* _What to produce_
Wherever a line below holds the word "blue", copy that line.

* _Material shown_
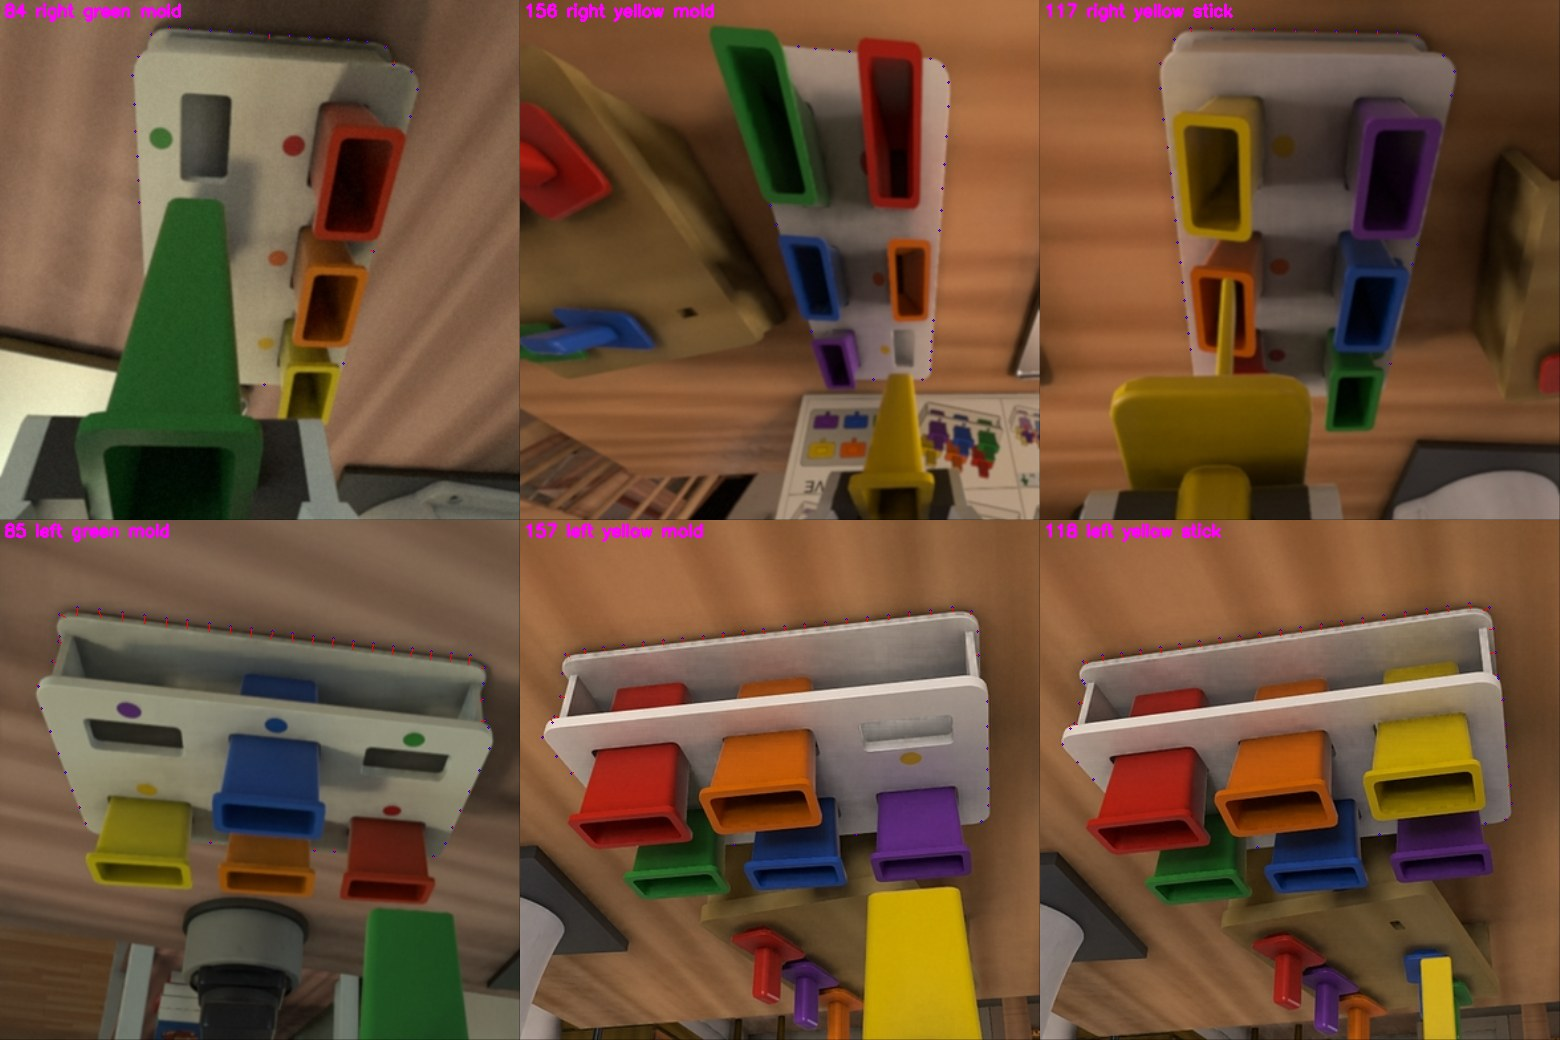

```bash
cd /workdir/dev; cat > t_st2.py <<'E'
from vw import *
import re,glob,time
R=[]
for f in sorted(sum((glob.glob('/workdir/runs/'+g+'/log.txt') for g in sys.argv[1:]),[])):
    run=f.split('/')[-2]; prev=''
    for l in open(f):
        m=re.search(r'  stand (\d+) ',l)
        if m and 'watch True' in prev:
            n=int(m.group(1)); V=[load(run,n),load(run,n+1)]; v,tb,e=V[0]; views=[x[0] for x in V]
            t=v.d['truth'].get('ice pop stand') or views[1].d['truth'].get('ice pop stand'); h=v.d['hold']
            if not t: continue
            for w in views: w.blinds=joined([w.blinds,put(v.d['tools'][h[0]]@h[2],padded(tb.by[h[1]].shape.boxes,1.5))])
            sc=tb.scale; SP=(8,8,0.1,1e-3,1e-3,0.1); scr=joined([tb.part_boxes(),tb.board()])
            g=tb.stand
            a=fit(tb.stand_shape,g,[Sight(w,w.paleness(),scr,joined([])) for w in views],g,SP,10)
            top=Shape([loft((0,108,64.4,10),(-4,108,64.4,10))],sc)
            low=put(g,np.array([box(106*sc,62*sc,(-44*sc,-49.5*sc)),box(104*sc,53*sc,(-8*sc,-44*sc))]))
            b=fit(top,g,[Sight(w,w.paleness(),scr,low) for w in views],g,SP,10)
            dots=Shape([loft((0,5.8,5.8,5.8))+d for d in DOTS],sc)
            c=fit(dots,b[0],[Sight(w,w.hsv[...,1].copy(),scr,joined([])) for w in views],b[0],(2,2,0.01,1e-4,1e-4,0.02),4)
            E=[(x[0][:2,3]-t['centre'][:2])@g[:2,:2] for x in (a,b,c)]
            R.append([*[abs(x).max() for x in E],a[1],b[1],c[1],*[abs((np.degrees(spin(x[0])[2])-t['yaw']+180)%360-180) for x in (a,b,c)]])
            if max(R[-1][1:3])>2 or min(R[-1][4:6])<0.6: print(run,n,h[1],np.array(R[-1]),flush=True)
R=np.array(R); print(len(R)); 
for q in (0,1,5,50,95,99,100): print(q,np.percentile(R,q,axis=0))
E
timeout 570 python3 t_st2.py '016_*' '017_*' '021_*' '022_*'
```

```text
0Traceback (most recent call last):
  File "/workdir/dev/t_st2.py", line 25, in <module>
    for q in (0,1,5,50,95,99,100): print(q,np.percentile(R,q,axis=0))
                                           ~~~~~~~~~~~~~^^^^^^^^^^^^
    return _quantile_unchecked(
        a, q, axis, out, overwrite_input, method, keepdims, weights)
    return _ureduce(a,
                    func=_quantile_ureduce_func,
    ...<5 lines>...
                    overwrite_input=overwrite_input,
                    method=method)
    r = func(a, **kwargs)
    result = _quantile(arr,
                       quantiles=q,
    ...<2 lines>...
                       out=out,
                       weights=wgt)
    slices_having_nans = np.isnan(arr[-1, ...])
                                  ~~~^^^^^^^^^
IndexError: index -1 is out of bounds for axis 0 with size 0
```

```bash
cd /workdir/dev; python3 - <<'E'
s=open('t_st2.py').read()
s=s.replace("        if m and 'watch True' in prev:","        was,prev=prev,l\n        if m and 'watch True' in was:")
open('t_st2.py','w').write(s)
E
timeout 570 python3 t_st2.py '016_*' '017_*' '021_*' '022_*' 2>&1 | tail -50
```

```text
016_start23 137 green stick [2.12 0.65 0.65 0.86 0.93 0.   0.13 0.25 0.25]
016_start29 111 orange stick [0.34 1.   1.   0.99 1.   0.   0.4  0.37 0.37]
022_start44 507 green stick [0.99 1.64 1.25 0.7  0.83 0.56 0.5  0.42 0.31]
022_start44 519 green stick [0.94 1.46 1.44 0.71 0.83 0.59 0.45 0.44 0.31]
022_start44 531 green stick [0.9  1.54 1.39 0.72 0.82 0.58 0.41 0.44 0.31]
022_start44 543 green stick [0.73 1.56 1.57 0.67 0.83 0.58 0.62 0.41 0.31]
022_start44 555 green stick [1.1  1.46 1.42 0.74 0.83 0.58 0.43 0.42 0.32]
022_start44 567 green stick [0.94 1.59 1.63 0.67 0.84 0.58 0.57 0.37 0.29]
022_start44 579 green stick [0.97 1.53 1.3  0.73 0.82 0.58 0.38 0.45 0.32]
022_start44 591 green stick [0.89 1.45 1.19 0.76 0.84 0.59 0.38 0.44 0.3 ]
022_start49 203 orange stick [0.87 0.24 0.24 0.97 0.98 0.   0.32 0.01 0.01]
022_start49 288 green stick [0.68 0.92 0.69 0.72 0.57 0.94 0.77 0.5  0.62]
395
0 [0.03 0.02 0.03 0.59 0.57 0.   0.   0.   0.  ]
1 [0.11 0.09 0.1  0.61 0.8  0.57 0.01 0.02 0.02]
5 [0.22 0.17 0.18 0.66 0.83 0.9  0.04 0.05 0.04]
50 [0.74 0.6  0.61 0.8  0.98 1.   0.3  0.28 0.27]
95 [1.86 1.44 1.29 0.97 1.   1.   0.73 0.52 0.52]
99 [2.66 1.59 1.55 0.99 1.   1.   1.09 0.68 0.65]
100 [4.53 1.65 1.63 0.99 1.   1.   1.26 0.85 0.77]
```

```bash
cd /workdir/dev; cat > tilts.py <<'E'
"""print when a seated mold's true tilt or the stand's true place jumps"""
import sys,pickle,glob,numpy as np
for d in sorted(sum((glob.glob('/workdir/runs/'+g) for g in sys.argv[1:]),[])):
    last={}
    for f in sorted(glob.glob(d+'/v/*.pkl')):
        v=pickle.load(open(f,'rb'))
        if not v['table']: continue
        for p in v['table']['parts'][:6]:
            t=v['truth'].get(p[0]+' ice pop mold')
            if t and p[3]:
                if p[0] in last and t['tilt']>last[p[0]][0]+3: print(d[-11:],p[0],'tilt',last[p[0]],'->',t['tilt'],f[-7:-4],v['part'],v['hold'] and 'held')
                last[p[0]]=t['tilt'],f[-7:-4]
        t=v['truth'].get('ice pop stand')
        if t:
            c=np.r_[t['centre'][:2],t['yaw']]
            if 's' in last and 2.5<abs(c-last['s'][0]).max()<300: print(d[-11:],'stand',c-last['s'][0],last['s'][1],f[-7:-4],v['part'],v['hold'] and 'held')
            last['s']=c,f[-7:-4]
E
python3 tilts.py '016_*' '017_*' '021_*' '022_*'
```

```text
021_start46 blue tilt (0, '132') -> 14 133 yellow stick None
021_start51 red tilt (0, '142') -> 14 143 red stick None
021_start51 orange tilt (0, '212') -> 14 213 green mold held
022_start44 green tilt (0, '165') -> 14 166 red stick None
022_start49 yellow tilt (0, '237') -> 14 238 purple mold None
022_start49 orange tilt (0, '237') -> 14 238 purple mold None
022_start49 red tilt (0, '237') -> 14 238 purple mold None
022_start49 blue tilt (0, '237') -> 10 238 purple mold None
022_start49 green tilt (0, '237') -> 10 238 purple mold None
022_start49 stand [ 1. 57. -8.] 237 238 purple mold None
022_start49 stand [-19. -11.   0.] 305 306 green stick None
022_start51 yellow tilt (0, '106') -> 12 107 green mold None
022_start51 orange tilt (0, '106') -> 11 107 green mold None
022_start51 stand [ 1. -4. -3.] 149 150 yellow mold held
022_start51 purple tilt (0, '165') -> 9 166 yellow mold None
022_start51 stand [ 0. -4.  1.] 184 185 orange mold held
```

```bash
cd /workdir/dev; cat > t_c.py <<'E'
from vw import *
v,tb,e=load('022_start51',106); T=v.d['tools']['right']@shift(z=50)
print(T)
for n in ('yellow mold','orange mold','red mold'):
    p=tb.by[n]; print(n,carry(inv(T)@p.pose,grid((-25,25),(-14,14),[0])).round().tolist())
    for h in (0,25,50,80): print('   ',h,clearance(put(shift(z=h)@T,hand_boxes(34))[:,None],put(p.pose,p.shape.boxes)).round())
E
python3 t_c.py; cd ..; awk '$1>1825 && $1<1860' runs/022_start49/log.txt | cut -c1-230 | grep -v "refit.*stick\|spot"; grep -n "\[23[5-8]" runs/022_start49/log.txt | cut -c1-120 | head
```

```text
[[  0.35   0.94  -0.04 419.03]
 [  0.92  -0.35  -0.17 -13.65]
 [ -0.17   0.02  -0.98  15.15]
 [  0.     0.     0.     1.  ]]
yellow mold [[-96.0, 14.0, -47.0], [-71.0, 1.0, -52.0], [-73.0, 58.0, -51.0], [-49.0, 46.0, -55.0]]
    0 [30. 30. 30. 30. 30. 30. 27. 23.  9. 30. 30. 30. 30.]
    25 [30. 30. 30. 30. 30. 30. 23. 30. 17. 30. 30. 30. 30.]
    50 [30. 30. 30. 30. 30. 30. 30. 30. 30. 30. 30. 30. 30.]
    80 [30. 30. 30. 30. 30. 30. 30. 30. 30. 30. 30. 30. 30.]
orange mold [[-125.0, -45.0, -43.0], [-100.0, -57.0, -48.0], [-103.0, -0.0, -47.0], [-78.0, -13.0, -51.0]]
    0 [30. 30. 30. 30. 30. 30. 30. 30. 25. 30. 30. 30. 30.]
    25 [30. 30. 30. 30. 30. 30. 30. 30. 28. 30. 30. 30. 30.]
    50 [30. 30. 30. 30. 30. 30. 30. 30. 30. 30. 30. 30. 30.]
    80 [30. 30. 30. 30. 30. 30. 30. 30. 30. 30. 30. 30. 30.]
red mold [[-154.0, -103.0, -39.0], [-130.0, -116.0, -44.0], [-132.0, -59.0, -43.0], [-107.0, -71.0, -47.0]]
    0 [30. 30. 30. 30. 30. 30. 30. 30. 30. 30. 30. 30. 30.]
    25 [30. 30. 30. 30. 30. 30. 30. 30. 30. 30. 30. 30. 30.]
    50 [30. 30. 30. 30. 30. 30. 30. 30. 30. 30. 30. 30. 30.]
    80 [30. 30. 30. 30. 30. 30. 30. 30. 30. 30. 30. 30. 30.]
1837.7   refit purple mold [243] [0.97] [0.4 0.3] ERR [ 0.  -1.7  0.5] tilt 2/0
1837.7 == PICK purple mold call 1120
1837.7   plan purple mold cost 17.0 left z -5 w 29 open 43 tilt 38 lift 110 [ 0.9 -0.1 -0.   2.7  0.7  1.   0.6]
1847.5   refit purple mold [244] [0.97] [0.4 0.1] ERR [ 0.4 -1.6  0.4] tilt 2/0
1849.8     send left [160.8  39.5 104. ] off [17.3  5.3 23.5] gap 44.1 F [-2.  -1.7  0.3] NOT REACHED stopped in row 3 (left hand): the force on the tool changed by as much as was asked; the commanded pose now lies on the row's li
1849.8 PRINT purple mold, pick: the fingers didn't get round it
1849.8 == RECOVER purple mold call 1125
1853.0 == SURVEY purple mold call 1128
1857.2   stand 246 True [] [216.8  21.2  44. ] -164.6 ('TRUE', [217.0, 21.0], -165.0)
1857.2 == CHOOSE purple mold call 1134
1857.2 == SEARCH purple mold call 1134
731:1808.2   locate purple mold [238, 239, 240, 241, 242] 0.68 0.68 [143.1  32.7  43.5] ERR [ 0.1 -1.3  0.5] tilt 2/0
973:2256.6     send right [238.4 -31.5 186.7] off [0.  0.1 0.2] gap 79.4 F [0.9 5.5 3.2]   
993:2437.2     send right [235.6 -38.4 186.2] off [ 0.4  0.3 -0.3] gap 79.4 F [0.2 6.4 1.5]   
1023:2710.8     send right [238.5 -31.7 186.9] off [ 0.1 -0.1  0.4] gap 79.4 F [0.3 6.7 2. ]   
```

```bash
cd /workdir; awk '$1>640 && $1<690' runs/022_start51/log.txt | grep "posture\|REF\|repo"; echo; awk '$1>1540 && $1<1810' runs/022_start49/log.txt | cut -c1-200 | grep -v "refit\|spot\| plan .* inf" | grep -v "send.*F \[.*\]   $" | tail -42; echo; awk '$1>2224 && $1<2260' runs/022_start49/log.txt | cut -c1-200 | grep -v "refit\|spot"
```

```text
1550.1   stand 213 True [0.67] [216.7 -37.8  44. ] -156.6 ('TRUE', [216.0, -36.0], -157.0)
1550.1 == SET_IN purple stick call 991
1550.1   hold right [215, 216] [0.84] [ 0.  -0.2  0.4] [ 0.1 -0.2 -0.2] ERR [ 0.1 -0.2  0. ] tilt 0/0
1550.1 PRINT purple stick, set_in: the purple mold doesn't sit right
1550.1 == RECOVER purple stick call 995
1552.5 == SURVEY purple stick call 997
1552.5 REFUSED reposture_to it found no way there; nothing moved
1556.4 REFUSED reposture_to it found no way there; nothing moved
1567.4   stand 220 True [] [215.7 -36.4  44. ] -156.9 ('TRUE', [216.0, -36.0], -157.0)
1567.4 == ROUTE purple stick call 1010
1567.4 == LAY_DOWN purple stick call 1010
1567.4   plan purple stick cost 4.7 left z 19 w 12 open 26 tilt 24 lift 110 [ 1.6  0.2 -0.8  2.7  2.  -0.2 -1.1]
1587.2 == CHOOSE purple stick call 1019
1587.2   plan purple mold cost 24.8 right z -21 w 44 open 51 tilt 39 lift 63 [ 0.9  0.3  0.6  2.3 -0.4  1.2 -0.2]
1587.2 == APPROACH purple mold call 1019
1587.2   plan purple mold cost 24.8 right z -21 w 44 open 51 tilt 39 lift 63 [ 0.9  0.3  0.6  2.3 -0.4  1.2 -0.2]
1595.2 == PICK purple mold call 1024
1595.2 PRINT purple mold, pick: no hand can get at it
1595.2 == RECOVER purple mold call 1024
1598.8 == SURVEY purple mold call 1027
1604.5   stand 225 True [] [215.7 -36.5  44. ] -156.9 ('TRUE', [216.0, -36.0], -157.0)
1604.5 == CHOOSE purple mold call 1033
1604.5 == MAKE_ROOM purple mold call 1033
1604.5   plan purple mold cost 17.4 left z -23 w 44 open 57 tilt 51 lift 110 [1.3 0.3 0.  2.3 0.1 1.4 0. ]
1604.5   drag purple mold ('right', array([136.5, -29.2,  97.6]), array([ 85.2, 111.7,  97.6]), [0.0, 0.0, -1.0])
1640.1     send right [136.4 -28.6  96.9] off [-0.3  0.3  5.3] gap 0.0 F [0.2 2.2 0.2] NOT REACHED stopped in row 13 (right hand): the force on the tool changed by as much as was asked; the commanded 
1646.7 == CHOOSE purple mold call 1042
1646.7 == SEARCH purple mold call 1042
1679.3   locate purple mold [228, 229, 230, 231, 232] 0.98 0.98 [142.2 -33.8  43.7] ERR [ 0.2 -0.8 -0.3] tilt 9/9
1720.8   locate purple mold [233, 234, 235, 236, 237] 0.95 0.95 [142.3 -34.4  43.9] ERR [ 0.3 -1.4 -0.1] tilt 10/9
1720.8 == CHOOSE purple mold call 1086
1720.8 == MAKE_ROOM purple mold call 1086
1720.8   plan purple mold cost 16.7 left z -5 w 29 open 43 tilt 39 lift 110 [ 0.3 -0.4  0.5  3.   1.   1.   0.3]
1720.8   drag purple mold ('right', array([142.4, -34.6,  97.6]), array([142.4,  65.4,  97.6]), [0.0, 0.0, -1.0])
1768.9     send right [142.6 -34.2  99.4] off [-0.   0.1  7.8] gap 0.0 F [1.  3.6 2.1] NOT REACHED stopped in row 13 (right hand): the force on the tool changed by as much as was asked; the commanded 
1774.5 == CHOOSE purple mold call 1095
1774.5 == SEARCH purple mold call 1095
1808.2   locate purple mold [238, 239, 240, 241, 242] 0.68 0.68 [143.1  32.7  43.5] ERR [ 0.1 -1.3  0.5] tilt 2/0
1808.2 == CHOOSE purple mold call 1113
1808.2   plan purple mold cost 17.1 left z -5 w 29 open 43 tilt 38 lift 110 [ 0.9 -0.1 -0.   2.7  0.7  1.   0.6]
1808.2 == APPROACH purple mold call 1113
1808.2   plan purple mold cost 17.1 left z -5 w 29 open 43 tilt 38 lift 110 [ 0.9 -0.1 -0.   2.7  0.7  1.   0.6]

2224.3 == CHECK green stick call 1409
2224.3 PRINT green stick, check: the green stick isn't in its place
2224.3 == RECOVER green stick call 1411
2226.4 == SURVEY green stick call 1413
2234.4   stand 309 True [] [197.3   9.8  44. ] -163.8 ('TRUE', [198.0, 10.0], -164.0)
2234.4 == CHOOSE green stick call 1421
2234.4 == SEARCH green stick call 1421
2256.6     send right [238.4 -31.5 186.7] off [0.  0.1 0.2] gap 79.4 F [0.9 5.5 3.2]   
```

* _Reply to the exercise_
021_start46 blue tilt (0, '132') -> 14 133 yellow stick None
022_start49 blue tilt (0, '237') -> 10 238 purple mold None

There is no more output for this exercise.